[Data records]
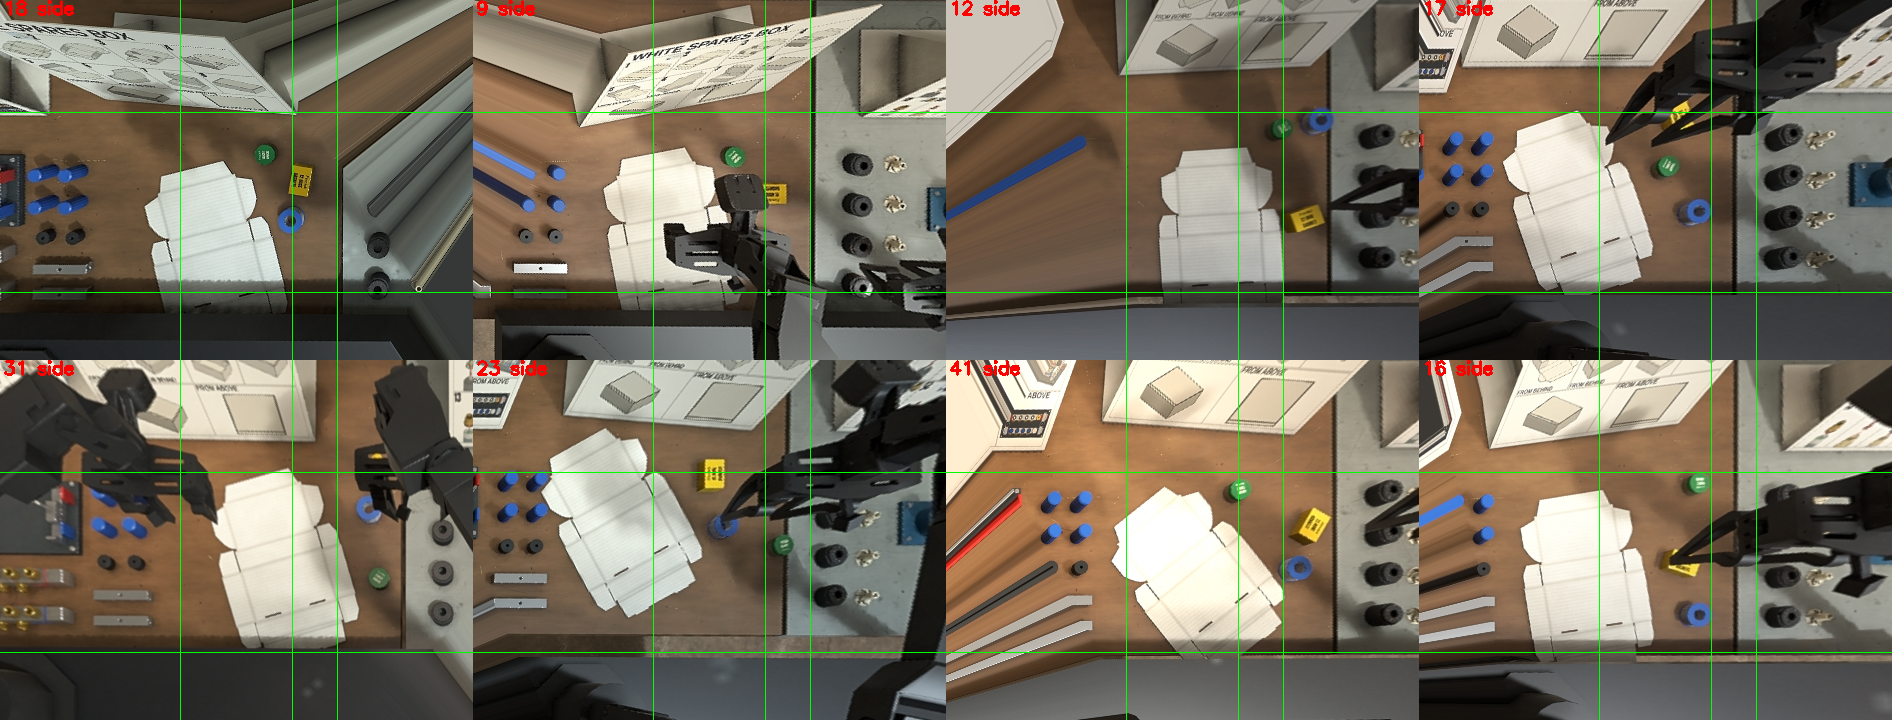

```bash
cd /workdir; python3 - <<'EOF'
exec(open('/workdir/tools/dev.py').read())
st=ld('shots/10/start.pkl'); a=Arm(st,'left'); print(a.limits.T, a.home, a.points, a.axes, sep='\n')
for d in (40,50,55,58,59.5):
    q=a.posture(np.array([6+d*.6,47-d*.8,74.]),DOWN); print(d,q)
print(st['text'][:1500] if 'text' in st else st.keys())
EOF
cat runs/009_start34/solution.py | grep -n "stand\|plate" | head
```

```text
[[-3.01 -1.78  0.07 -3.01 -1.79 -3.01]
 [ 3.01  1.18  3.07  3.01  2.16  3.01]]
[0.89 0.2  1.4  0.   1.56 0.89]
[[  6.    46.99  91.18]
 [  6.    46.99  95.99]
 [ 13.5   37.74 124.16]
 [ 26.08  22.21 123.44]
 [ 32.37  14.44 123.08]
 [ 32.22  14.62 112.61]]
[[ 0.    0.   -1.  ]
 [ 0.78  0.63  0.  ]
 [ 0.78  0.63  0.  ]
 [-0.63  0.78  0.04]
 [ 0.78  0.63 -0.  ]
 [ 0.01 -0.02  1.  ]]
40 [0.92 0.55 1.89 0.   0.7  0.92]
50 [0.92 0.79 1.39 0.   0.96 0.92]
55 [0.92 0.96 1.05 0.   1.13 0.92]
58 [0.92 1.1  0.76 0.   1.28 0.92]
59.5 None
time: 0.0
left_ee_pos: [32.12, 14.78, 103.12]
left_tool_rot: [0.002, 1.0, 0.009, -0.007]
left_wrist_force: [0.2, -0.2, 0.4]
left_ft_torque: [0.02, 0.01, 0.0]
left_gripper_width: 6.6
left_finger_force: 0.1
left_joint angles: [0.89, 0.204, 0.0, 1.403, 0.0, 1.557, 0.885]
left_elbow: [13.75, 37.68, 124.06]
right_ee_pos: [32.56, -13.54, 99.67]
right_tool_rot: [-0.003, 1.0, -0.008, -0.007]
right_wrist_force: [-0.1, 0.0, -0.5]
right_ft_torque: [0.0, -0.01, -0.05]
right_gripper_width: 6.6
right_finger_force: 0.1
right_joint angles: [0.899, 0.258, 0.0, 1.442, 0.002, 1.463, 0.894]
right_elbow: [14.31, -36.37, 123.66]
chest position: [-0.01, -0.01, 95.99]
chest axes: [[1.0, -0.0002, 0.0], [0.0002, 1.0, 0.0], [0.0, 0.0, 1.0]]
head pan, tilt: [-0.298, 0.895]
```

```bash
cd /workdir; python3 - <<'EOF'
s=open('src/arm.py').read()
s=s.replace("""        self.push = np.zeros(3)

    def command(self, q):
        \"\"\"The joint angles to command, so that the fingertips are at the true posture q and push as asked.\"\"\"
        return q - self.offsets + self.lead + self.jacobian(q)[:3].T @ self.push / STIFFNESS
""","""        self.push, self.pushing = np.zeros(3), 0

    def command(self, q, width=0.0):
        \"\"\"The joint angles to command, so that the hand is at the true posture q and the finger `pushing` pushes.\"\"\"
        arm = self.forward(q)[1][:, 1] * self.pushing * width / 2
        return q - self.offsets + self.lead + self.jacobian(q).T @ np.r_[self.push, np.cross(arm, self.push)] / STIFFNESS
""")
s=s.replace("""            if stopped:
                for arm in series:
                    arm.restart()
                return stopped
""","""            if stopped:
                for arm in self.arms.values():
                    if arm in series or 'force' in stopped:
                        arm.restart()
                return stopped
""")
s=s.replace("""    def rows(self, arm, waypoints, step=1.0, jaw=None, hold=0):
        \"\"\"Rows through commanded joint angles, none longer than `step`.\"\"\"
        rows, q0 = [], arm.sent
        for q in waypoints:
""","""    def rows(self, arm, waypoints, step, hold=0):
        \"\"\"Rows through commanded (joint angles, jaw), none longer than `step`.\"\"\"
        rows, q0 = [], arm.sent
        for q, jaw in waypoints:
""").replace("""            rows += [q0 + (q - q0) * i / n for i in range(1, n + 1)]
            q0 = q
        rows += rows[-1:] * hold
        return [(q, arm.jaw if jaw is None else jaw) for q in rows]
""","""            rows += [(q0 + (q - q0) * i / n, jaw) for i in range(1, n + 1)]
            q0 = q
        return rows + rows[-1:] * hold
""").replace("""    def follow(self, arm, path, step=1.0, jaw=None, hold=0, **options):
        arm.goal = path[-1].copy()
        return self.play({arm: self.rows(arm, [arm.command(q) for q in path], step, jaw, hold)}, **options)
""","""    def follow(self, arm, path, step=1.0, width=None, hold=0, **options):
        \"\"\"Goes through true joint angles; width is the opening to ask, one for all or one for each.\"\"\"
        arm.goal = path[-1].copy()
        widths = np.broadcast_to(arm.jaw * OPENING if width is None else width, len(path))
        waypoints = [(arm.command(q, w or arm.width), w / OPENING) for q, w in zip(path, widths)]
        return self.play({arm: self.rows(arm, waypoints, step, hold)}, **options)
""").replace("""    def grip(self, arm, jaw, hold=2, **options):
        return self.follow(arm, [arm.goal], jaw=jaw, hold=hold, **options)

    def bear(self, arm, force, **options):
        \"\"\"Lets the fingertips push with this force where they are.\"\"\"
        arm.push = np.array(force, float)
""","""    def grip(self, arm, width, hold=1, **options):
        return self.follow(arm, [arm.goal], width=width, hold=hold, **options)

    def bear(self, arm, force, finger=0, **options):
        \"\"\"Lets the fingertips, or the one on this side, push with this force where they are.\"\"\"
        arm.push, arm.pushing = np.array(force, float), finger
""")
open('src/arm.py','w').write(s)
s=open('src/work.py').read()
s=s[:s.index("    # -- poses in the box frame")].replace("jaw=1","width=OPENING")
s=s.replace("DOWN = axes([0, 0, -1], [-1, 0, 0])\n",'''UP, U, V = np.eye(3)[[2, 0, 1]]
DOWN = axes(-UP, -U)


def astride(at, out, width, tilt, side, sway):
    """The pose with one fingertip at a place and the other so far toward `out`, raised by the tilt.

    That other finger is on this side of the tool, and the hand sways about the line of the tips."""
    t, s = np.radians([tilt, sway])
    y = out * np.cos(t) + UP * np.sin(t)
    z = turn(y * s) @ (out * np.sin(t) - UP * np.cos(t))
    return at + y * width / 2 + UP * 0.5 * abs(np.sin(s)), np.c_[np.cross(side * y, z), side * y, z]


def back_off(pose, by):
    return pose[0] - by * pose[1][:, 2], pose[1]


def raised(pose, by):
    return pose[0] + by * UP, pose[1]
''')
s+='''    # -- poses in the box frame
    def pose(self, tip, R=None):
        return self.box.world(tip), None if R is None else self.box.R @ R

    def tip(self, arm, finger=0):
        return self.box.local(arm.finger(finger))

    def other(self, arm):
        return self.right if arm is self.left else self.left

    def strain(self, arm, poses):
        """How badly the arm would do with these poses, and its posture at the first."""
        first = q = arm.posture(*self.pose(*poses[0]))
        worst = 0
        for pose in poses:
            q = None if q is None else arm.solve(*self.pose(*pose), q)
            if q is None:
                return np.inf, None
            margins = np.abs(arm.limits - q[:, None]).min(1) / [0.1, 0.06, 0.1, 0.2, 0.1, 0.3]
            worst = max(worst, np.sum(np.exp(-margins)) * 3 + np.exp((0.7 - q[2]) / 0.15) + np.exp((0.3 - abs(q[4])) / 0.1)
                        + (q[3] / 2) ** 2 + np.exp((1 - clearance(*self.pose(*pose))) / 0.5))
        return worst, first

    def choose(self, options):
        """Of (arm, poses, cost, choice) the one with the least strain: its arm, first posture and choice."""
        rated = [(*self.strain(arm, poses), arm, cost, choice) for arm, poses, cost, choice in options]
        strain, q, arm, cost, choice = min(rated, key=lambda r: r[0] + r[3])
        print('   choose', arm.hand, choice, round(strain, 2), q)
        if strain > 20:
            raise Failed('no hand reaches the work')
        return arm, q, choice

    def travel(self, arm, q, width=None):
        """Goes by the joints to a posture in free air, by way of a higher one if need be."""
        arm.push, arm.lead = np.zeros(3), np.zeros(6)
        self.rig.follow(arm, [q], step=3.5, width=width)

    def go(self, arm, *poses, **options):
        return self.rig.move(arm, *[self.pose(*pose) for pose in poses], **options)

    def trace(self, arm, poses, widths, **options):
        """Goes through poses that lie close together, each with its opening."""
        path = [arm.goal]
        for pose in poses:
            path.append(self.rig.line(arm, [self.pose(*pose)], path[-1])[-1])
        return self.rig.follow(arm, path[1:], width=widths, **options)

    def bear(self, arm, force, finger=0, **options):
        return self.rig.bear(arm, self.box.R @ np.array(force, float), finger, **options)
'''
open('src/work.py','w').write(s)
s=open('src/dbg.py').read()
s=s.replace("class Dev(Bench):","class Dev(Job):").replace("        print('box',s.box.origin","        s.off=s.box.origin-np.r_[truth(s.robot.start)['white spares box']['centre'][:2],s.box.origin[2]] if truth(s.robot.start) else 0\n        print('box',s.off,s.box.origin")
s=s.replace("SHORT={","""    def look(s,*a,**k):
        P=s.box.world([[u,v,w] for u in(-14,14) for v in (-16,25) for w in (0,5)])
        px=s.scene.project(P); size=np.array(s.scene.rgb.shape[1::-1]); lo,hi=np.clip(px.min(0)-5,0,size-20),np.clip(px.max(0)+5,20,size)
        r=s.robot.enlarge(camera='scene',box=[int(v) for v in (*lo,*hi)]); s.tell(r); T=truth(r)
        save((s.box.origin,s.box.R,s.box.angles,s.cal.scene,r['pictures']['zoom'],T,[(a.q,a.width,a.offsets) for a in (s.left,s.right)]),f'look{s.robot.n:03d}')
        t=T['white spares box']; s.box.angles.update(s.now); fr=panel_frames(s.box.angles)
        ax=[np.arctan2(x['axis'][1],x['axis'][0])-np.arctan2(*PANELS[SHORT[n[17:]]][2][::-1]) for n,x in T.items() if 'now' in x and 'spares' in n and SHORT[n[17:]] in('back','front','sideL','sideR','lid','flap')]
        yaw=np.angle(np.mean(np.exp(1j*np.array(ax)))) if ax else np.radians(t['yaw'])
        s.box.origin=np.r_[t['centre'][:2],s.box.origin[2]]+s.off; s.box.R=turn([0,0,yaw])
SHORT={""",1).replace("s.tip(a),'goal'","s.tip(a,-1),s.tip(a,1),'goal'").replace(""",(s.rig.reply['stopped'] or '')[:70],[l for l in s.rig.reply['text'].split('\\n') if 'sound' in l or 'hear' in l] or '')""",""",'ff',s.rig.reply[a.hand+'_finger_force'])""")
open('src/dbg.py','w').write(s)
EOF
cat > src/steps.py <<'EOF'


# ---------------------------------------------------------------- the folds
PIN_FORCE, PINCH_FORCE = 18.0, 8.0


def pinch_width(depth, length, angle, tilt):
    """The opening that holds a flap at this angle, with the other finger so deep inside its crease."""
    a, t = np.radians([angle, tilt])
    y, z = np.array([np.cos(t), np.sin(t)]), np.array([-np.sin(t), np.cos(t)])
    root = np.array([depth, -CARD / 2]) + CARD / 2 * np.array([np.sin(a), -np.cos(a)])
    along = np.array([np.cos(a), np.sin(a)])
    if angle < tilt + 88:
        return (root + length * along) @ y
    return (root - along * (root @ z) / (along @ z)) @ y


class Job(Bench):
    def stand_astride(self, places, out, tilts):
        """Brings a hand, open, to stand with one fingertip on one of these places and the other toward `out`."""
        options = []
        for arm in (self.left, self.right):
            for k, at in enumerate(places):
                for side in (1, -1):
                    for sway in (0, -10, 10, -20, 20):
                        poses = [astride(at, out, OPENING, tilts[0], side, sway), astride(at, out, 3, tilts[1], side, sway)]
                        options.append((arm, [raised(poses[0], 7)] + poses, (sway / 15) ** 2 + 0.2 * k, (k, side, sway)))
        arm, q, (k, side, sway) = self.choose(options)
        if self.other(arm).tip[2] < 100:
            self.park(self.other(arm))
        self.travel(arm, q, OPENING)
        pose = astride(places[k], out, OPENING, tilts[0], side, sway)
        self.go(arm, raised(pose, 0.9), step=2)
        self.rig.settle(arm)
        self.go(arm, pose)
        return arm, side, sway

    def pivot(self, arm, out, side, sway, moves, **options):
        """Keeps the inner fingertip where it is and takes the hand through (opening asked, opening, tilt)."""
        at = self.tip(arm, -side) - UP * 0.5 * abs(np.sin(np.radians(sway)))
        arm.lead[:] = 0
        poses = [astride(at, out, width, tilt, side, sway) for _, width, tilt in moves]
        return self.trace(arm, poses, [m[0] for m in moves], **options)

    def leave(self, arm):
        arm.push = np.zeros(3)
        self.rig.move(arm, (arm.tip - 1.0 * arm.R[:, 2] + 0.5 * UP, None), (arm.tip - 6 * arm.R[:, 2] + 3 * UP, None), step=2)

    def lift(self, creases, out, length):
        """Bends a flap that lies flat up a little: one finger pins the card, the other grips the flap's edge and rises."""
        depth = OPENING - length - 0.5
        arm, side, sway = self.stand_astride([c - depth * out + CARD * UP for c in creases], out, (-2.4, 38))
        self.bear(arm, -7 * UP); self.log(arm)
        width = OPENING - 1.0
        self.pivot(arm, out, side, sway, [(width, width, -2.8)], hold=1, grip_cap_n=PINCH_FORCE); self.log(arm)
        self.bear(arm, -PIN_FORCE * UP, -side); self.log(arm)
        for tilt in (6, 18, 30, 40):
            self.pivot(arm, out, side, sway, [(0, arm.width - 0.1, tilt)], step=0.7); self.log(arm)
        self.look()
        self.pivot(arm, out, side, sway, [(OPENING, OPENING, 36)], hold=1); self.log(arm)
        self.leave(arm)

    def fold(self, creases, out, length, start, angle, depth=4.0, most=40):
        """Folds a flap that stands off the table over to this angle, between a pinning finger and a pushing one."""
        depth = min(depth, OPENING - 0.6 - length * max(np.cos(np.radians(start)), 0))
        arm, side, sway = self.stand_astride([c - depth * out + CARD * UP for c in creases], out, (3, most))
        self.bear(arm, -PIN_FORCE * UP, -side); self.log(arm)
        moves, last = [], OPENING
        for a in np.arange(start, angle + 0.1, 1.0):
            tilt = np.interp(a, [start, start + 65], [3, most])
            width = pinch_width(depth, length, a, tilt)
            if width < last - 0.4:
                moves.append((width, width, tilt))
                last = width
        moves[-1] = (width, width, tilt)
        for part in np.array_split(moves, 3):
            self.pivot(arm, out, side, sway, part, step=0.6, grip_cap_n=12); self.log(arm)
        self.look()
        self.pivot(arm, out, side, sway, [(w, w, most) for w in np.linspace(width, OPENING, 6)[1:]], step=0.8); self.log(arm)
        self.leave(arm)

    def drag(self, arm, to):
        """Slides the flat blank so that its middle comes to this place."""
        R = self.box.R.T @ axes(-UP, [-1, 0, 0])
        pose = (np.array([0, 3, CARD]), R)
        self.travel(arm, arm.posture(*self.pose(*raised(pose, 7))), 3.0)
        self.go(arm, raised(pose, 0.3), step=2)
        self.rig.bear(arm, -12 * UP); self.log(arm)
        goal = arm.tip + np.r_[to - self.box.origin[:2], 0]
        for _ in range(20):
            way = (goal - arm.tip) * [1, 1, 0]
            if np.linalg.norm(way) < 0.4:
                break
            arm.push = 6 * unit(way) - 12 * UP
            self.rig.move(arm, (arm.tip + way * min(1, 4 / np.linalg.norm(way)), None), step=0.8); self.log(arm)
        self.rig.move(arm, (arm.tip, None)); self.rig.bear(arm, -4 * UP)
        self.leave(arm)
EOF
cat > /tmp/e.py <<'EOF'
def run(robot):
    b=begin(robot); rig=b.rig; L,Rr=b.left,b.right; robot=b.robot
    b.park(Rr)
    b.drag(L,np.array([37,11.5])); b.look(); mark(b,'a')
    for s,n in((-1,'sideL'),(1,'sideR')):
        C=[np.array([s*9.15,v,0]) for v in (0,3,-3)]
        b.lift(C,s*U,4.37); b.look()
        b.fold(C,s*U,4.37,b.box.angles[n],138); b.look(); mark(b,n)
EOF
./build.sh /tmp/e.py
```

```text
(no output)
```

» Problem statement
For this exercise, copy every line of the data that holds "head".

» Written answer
cat runs/009_start34/solution.py | grep -n "stand\|plate" | head
head pan, tilt: [-0.298, 0.895]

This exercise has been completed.